1
Israel es una viña frondosa y muy fructífera, pero la abundancia de sus frutos fue semejante a la abundancia de sus altares.
¡Mientras más le produjo la tierra, más aumentó sus ídolos.
2
Tiene el corazón dividido.
Pero tendrá que cargar con su culpa.
El Señor derribará sus altares y destruirá sus ídolos.
3
Seguramente van a decir:
«No tenemos rey, porque no tuvimos temor del Señor.
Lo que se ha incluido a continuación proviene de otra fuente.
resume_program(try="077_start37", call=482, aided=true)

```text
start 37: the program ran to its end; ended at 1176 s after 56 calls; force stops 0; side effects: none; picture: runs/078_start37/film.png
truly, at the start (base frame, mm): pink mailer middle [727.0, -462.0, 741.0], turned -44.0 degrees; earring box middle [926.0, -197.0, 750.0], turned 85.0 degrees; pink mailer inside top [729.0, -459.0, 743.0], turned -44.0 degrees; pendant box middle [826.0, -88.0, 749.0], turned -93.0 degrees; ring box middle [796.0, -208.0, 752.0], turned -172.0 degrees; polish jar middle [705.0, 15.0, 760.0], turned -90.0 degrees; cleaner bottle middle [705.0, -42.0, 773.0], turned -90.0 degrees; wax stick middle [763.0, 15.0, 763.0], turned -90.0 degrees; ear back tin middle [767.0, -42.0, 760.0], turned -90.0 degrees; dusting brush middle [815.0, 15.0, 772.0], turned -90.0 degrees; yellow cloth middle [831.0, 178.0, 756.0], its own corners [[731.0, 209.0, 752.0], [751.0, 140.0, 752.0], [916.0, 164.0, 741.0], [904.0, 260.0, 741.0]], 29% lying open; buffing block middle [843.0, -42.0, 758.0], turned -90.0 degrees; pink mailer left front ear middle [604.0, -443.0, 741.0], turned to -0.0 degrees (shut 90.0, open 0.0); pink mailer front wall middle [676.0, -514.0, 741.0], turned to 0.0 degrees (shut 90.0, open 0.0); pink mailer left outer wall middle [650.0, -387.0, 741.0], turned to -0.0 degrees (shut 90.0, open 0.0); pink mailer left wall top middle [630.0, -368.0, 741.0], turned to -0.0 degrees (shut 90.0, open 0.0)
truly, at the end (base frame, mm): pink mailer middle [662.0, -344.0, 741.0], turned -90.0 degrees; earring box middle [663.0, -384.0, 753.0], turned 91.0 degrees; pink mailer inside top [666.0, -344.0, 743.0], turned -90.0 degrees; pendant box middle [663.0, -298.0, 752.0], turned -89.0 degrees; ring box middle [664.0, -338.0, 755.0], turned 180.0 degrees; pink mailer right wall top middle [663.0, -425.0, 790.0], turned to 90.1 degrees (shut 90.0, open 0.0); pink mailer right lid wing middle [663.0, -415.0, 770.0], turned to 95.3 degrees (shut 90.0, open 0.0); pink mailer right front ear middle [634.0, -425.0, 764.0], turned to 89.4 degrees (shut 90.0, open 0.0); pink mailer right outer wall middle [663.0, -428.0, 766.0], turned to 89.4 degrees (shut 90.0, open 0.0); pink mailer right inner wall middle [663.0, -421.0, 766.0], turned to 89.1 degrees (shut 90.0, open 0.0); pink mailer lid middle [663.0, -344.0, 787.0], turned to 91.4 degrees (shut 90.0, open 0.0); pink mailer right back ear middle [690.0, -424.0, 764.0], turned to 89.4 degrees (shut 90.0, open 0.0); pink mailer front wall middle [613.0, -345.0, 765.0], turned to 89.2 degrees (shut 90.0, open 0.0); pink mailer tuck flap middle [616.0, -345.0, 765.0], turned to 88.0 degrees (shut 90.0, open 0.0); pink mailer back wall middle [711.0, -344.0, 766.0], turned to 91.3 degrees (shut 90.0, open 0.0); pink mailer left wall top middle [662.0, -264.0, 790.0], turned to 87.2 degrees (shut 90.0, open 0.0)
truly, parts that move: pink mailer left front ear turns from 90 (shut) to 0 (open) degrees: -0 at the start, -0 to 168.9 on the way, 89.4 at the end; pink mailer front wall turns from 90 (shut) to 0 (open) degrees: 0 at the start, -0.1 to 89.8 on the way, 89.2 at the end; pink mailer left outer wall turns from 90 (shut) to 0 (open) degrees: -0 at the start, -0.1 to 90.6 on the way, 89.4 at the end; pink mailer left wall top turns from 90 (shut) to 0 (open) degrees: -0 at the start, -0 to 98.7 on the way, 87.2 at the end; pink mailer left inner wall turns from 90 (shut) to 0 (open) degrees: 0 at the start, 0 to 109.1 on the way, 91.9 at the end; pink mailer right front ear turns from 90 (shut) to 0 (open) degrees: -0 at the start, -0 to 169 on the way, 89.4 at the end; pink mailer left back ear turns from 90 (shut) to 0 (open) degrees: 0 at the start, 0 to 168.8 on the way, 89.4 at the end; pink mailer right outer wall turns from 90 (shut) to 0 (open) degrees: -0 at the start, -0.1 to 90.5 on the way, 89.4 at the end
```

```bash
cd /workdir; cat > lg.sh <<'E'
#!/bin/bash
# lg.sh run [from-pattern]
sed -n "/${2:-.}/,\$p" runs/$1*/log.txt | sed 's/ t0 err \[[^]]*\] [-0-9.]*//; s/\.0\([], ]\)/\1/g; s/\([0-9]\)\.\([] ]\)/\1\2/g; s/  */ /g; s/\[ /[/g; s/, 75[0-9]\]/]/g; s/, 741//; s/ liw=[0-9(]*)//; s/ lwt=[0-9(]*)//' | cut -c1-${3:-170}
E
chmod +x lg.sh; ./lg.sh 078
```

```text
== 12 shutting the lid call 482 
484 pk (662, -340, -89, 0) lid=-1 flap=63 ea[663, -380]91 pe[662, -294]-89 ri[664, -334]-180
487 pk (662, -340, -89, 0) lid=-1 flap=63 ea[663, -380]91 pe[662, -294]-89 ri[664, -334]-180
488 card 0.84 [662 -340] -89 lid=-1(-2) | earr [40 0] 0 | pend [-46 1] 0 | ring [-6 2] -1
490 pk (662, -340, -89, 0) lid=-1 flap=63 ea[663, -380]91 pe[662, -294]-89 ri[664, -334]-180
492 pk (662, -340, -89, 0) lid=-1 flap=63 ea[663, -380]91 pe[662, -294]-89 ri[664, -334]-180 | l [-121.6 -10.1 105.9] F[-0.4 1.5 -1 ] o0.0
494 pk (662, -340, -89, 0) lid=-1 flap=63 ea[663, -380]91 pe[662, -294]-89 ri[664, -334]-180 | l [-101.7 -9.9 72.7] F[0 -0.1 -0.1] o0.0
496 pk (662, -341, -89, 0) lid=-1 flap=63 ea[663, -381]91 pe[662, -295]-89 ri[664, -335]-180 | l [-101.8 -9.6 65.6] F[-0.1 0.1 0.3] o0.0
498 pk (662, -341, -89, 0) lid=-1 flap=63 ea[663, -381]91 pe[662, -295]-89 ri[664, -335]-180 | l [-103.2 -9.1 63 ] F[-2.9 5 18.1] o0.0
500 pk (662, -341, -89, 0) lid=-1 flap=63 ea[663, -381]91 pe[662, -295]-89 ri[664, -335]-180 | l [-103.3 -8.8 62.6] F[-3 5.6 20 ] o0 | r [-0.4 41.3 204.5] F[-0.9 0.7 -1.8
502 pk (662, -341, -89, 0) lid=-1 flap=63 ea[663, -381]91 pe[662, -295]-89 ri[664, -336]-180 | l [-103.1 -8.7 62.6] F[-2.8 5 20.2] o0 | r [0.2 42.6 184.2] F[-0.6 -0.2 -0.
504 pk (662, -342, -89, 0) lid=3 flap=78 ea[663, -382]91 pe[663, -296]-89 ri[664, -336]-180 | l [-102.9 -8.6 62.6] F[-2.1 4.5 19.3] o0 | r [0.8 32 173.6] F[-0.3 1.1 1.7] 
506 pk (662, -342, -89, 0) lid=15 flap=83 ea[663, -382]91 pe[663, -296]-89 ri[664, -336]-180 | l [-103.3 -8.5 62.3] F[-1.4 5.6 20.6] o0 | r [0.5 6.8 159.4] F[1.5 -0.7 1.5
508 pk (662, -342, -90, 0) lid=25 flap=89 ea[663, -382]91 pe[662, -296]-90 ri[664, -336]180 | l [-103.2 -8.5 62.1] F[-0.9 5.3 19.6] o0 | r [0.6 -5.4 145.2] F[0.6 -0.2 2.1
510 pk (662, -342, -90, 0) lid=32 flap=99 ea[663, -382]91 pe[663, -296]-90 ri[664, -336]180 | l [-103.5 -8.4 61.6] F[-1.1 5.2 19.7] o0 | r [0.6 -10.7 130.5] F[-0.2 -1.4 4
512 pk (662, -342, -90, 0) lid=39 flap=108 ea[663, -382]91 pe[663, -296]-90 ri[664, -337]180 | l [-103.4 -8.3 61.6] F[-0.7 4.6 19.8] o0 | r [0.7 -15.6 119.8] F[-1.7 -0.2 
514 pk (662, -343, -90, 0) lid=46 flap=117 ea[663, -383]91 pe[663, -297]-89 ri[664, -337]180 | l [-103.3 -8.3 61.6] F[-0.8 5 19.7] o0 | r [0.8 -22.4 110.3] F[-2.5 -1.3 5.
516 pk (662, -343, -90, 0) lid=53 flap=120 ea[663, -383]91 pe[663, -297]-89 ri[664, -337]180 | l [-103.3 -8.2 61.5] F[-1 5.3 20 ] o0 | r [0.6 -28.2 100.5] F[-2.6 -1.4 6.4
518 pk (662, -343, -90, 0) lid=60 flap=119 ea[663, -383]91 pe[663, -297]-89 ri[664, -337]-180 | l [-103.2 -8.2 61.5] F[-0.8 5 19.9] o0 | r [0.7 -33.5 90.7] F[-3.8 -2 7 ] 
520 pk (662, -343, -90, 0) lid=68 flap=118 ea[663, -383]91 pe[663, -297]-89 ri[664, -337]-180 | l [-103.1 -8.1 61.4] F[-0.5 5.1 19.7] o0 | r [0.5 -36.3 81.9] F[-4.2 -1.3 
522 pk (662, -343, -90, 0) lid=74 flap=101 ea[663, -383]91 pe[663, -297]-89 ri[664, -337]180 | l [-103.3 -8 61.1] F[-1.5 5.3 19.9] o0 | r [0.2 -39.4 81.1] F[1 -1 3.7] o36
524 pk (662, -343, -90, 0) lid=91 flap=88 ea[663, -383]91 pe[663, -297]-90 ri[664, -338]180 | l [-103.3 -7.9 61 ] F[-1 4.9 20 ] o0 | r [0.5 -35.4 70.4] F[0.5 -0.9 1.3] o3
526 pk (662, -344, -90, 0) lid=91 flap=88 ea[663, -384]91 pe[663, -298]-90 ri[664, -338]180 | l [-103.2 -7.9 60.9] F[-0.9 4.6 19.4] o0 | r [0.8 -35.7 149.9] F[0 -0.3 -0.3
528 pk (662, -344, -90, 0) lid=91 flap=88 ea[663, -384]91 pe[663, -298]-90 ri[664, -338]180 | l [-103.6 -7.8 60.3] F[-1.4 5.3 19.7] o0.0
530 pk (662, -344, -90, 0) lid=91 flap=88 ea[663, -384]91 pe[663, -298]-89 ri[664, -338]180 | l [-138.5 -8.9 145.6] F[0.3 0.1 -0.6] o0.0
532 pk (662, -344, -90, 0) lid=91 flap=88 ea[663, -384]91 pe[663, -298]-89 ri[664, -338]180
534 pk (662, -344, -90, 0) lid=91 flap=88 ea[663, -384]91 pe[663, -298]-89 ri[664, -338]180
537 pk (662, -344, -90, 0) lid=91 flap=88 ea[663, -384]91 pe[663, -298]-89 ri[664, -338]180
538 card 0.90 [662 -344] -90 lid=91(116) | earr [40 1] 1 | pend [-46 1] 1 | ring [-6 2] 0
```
Y si lo tuviéramos, ¿qué podría hacer por nosotros
4
Profieren palabras sin sentido al momento de hacer el pacto.
Eso que llaman «justicia» abunda como el ajenjo en los surcos del campo.
5
Por causa de las becerras de Bet Avén los habitantes de Samaria se llenarán de temor;
por causa del becerro su pueblo estará de luto, lo mismo que sus sacerdotes.
Se regocijan por el becerro, del cual están orgullosos, pero ese becerro les será arrebatado;
6
será llevado a Asiria como un regalo para el rey Jareb.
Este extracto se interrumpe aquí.